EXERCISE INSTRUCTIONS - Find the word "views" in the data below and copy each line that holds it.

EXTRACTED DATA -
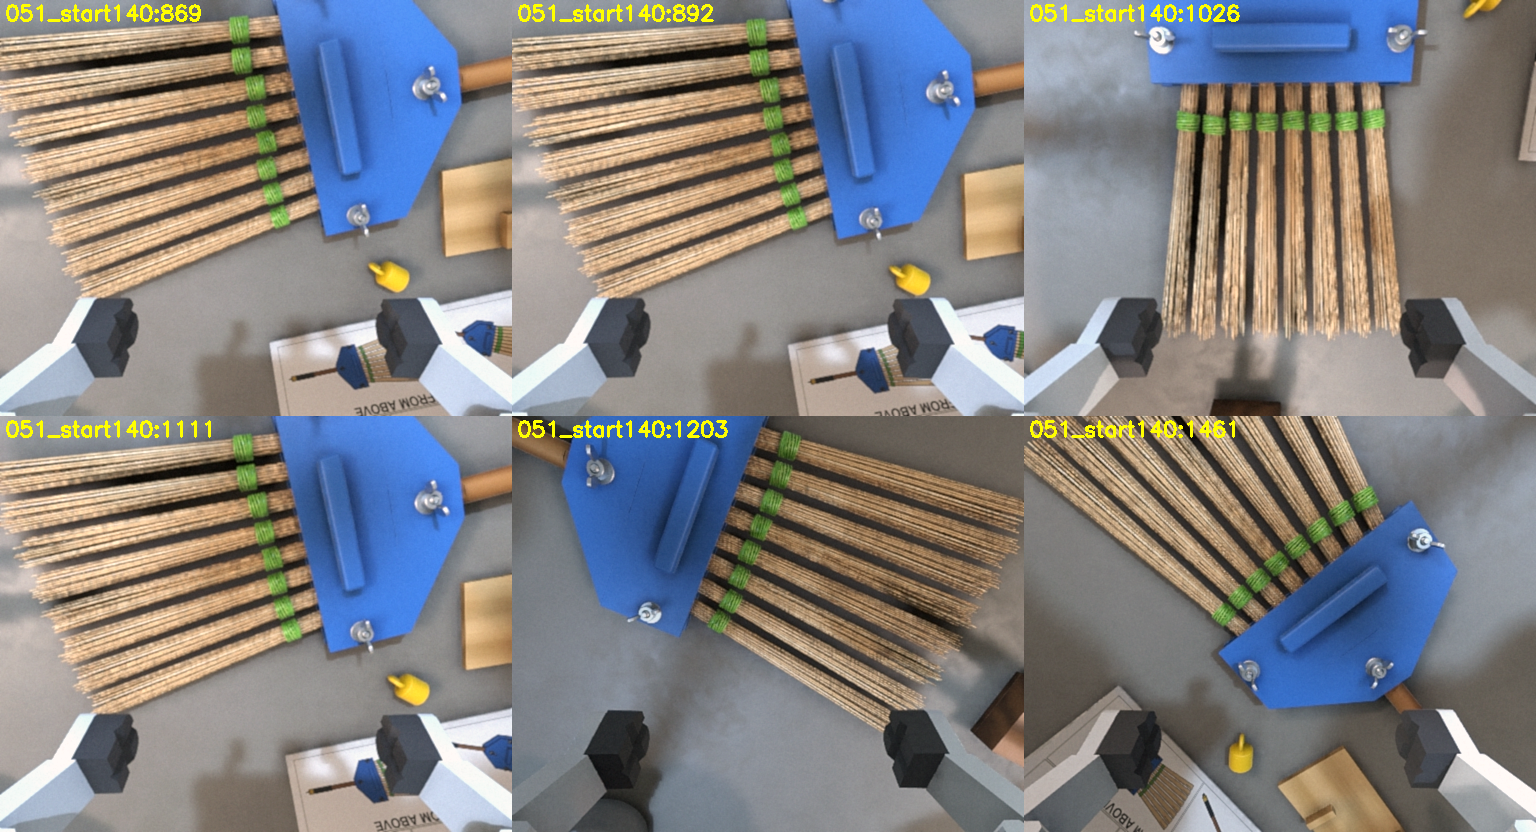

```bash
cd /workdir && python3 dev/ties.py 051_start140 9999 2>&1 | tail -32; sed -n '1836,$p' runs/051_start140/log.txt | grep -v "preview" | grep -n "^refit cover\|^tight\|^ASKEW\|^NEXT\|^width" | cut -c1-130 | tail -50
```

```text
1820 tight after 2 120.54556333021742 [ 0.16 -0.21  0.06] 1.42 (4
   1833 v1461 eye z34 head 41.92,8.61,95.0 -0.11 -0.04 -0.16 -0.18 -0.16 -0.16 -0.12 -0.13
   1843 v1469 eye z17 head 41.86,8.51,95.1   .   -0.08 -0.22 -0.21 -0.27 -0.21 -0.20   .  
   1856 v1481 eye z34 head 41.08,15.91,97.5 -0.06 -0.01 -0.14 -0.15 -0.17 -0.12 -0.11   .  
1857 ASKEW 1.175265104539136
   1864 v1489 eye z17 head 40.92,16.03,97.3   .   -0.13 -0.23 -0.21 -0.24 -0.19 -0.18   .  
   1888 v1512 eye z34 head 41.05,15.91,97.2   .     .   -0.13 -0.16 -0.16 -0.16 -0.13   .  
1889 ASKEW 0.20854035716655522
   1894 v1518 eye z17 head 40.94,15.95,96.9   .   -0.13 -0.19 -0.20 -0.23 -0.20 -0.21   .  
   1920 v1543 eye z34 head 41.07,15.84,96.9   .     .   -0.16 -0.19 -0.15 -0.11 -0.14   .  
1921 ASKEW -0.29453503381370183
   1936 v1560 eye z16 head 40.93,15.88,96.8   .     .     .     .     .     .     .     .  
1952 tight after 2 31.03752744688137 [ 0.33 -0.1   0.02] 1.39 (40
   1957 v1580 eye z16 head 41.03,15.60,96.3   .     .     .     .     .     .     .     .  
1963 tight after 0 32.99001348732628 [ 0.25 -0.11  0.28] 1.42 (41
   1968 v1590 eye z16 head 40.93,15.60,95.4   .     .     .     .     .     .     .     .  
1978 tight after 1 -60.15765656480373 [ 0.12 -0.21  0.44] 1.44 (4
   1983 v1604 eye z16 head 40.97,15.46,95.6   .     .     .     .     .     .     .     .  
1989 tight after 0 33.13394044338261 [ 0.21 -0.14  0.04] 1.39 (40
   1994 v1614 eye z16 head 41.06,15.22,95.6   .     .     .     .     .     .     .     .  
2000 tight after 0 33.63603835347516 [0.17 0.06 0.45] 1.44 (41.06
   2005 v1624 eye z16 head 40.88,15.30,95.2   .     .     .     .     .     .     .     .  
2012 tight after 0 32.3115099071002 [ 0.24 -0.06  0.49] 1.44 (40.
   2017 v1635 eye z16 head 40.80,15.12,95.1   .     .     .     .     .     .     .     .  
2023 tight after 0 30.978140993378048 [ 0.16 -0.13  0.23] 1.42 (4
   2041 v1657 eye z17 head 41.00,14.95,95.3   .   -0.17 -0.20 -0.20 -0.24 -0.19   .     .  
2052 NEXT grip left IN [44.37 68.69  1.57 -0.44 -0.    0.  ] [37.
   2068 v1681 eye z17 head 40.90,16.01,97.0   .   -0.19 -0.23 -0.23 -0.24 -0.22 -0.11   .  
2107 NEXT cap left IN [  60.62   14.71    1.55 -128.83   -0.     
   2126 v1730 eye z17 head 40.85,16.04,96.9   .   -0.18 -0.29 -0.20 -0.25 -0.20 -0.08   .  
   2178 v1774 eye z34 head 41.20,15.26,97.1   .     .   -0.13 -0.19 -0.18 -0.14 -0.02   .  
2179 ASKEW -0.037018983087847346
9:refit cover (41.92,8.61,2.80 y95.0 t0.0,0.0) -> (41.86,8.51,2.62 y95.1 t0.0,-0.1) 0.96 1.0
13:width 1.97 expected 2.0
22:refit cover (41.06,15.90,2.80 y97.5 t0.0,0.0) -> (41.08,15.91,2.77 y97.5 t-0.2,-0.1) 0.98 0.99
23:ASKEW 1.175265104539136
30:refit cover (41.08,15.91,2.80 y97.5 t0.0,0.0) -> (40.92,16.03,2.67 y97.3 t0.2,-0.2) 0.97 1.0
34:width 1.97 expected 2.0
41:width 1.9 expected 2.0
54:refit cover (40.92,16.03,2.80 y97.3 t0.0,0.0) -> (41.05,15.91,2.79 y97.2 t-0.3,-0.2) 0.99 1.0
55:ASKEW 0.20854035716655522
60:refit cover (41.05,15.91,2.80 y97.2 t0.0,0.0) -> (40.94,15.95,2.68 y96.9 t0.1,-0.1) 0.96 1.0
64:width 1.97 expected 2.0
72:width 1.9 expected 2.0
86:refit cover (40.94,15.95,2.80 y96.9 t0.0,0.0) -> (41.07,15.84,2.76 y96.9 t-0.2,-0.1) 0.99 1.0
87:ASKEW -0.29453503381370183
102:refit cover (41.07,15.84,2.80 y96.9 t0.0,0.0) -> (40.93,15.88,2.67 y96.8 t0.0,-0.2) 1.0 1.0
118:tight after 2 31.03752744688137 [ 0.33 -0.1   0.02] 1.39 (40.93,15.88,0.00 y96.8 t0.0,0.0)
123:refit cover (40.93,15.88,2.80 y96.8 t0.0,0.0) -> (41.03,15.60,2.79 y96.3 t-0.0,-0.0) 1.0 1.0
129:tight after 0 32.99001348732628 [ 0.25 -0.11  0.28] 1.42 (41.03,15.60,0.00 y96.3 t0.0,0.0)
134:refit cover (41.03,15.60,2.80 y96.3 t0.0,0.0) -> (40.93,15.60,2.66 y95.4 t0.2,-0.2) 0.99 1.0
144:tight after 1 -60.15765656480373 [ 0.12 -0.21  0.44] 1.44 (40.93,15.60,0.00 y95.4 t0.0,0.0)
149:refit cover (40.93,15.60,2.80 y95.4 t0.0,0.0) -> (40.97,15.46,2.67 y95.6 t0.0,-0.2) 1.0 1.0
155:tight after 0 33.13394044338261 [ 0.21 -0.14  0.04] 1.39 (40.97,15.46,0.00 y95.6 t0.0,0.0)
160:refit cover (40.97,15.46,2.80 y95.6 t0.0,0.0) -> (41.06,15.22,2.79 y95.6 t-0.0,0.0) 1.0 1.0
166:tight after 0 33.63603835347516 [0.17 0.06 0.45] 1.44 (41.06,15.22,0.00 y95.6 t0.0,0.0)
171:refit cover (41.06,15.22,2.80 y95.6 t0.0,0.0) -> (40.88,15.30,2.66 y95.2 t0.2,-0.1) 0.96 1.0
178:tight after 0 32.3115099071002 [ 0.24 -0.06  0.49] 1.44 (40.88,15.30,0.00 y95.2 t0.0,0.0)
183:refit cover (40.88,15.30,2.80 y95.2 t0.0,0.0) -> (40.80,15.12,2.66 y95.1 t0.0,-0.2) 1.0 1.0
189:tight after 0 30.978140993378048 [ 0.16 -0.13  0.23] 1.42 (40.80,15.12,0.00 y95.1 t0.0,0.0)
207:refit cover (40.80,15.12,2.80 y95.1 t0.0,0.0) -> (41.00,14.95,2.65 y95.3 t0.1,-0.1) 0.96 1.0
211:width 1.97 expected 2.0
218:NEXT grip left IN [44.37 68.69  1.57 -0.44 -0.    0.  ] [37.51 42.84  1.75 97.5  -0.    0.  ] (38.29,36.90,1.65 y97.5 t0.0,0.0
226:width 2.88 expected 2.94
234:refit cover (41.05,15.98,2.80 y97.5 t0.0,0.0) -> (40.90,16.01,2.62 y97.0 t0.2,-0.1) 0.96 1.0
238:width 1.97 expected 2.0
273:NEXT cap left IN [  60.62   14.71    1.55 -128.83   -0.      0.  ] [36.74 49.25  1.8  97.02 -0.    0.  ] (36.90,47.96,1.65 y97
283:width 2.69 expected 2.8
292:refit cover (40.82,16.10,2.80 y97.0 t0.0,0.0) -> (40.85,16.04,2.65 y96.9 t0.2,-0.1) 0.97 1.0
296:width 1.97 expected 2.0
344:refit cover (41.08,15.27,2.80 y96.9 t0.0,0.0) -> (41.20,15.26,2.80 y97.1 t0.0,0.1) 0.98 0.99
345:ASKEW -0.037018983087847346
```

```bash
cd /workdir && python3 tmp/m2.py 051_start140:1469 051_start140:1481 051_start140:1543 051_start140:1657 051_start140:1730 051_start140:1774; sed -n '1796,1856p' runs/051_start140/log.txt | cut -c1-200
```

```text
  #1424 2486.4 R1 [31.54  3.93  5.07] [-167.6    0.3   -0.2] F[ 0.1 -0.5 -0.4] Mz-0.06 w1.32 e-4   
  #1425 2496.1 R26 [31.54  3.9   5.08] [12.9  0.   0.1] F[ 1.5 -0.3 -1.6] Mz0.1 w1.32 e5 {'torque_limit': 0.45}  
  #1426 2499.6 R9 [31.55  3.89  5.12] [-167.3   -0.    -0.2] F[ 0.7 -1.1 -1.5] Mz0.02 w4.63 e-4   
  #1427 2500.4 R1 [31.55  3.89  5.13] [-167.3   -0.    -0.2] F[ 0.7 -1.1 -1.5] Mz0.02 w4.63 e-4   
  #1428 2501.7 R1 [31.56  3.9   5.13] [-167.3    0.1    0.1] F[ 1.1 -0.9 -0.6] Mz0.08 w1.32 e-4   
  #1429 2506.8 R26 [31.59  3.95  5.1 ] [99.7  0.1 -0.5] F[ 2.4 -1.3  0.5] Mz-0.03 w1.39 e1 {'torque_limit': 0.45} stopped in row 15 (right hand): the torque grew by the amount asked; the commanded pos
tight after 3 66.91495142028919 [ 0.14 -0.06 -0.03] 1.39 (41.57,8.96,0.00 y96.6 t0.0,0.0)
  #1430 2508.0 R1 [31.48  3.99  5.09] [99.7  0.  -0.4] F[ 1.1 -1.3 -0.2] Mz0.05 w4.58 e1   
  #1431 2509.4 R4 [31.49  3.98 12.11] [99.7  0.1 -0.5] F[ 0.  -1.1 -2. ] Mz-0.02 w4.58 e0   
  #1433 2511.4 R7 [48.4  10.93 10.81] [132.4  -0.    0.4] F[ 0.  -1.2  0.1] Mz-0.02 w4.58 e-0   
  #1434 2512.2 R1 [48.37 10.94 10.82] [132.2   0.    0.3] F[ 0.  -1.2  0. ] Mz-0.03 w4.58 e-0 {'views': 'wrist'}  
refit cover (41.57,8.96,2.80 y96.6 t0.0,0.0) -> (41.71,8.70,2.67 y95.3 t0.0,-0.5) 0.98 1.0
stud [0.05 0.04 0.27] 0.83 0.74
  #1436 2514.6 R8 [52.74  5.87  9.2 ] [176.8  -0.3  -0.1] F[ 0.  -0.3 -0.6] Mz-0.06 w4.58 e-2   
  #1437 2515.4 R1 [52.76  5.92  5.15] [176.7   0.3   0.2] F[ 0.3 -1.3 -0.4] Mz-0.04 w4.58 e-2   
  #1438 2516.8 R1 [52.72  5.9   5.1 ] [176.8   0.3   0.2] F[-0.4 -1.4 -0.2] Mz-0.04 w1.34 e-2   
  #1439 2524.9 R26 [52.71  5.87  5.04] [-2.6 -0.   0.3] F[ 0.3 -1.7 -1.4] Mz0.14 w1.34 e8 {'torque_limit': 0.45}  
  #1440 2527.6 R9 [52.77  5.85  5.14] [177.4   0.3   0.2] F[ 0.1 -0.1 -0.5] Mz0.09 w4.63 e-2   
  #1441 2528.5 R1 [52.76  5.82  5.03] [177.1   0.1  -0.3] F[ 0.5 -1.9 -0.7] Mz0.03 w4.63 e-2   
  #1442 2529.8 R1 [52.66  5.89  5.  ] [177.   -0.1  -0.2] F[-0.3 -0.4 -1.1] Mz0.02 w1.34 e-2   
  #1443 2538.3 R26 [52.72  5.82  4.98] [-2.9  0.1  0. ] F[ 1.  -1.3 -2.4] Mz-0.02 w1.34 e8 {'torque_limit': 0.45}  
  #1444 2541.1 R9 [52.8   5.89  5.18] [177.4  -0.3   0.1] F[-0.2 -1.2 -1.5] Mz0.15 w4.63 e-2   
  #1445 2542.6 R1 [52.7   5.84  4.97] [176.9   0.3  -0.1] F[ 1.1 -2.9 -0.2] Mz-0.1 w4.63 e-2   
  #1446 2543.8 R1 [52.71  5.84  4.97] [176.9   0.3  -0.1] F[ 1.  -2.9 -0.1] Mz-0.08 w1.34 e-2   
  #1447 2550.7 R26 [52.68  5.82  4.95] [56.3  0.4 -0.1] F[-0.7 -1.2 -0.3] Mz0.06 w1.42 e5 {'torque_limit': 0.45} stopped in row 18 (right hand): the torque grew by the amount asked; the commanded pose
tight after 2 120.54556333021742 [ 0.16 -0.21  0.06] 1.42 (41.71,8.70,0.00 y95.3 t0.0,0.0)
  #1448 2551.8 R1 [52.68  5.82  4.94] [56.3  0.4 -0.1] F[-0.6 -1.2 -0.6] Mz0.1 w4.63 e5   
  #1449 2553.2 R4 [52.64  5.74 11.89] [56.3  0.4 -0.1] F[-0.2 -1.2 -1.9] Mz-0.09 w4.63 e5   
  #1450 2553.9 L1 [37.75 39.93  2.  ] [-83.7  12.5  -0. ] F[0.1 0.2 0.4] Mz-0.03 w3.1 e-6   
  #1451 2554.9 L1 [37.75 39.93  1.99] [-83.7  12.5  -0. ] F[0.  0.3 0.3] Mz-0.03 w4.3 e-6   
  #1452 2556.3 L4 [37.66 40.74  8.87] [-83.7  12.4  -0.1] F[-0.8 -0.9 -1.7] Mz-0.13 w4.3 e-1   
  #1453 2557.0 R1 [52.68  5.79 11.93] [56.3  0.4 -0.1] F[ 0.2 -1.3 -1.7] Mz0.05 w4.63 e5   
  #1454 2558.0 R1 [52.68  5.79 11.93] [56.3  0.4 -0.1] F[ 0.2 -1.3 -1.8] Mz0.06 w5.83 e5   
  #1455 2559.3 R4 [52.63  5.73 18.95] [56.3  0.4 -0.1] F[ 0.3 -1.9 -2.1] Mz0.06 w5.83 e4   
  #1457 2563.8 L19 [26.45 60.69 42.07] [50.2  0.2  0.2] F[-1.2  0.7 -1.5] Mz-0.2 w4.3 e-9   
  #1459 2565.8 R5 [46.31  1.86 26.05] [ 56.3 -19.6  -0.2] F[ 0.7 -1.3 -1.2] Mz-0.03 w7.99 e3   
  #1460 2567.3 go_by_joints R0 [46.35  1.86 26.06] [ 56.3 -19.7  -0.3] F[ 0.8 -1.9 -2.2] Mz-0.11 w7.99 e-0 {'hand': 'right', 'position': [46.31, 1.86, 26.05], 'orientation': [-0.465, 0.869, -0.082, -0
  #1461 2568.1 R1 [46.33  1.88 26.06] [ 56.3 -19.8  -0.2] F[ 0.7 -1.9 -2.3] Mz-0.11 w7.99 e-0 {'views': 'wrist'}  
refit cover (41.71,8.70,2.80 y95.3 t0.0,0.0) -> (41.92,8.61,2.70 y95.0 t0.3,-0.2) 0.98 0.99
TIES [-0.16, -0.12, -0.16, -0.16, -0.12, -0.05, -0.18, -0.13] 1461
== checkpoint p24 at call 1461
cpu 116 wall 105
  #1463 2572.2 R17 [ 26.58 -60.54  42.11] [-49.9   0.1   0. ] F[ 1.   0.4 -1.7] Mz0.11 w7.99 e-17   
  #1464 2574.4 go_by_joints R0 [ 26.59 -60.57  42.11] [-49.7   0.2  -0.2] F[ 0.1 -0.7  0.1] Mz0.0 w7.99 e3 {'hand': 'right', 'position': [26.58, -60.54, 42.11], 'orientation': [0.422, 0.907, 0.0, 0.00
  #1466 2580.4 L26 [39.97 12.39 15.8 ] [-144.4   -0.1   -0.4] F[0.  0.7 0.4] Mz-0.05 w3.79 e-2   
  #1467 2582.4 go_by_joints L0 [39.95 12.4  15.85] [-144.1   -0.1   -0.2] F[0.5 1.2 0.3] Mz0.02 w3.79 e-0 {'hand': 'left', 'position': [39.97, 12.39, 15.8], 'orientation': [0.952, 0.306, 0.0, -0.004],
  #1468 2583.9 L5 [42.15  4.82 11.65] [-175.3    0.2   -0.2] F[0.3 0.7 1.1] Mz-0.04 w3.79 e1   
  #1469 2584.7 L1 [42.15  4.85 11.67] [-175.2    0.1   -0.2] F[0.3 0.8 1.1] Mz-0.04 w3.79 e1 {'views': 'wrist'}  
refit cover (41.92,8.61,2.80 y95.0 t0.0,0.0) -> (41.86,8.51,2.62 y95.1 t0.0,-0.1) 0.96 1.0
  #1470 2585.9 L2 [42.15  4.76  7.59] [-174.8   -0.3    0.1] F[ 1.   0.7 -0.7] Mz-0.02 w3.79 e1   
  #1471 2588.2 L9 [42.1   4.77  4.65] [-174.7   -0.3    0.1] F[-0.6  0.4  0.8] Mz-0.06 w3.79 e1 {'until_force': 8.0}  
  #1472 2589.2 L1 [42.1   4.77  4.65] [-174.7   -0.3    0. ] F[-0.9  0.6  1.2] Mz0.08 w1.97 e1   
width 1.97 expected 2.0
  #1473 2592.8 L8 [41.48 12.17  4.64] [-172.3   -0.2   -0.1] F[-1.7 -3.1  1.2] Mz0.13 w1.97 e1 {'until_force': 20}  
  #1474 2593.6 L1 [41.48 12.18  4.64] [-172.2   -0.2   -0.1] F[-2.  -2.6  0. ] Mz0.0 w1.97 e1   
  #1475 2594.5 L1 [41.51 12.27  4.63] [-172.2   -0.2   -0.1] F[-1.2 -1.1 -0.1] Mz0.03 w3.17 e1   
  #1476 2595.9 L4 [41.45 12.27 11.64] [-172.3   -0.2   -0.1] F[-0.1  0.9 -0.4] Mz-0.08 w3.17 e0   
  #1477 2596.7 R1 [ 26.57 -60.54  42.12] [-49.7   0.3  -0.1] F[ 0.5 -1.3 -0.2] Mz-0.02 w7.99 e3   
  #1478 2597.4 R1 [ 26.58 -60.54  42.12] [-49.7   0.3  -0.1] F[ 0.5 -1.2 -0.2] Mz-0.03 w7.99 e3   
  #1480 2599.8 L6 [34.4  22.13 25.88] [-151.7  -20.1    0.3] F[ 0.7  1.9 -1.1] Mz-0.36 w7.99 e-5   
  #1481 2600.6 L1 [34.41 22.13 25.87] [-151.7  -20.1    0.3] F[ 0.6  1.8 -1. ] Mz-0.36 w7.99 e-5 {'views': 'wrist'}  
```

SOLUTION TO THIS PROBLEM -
  #1434 2512.2 R1 [48.37 10.94 10.82] [132.2   0.    0.3] F[ 0.  -1.2  0. ] Mz-0.03 w4.58 e-0 {'views': 'wrist'}  
  #1461 2568.1 R1 [46.33  1.88 26.06] [ 56.3 -19.8  -0.2] F[ 0.7 -1.9 -2.3] Mz-0.11 w7.99 e-0 {'views': 'wrist'}  
  #1469 2584.7 L1 [42.15  4.85 11.67] [-175.2    0.1   -0.2] F[0.3 0.8 1.1] Mz-0.04 w3.79 e1 {'views': 'wrist'}  
  #1481 2600.6 L1 [34.41 22.13 25.87] [-151.7  -20.1    0.3] F[ 0.6  1.8 -1. ] Mz-0.36 w7.99 e-5 {'views': 'wrist'}  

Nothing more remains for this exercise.